To say that concepts need to be understood through reference to their use in action is something of a truism. Such reference can help clarify and untie knots that may have emerged when concepts have been used without their everyday anchors. This is one view on what philosophy entails – famously described by some commentators on Wittgenstein as a kind of therapy (Fischer, 2018). Often this therapy is for philosophers themselves whose mode of enquiry can lead them away from everyday life. The view also presupposes that these concepts are stable, somewhere already settled in everyday use. Philosophers need to revisit these contexts. Other disciplines have a different interest in how the meaning of concepts is found in use. For one thing, these contexts – and hence the usages to be found in them – may be unfamiliar, the practices of another culture, say. It may be that contexts are changing, and as they do so, altering the meanings of terms used in those contexts. For these disciplines, these concerns are essentially empirical; anthropologists, certain sociologists (others too no doubt), seek to define context and then get to meaning. Whether there are conceptual muddles that might require therapy is a second-order concern, perhaps not even one at all.

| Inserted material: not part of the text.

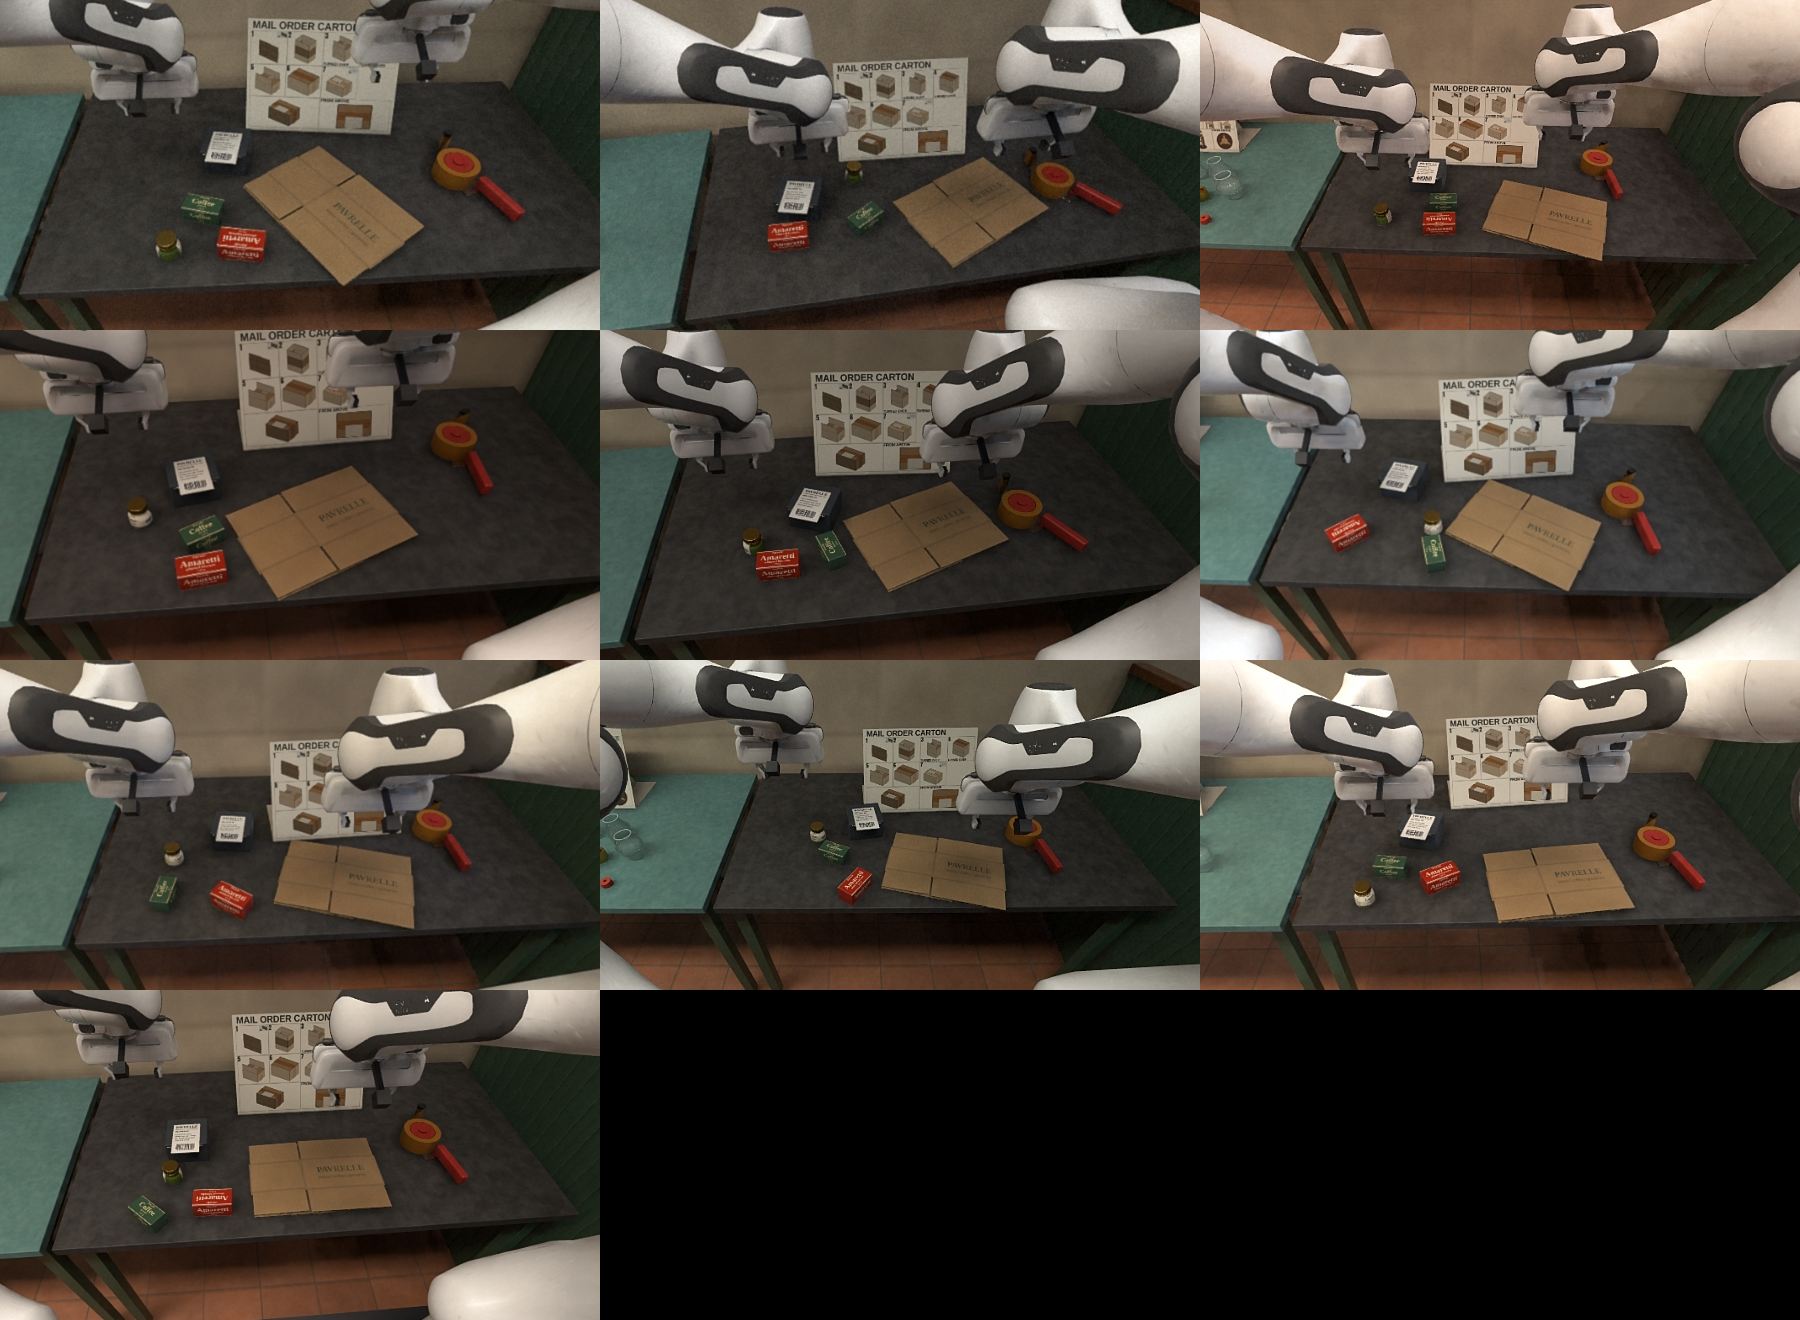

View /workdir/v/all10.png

Take the concept of the ‘user’ in human–computer interaction (HCI). This is surely to be understood with regard to its use, in relation to the contexts in which persons and computers do things together. It is these doings that make ‘a user’ a real phenomenon, a concept with pragmatic consequences, and it is these consequences that get expressed in the grammar of use for the term, ‘user’. In this grammar, the ‘user’ partly expresses something about machines and partly the humans that use them, or perhaps more accurately, expresses something about the interaction the two engage in (Agre, 2008). The grammar doesn't say what that interaction might be, but somehow what is implied is a complex phenomenon, tacitly encompassing both flesh and silicon, expressing agencies of moral intention and those of machinic calculation. The way I am using the term grammar echoes Wittgenstein's thinking about the same term in his Philosophical Investigations (1953).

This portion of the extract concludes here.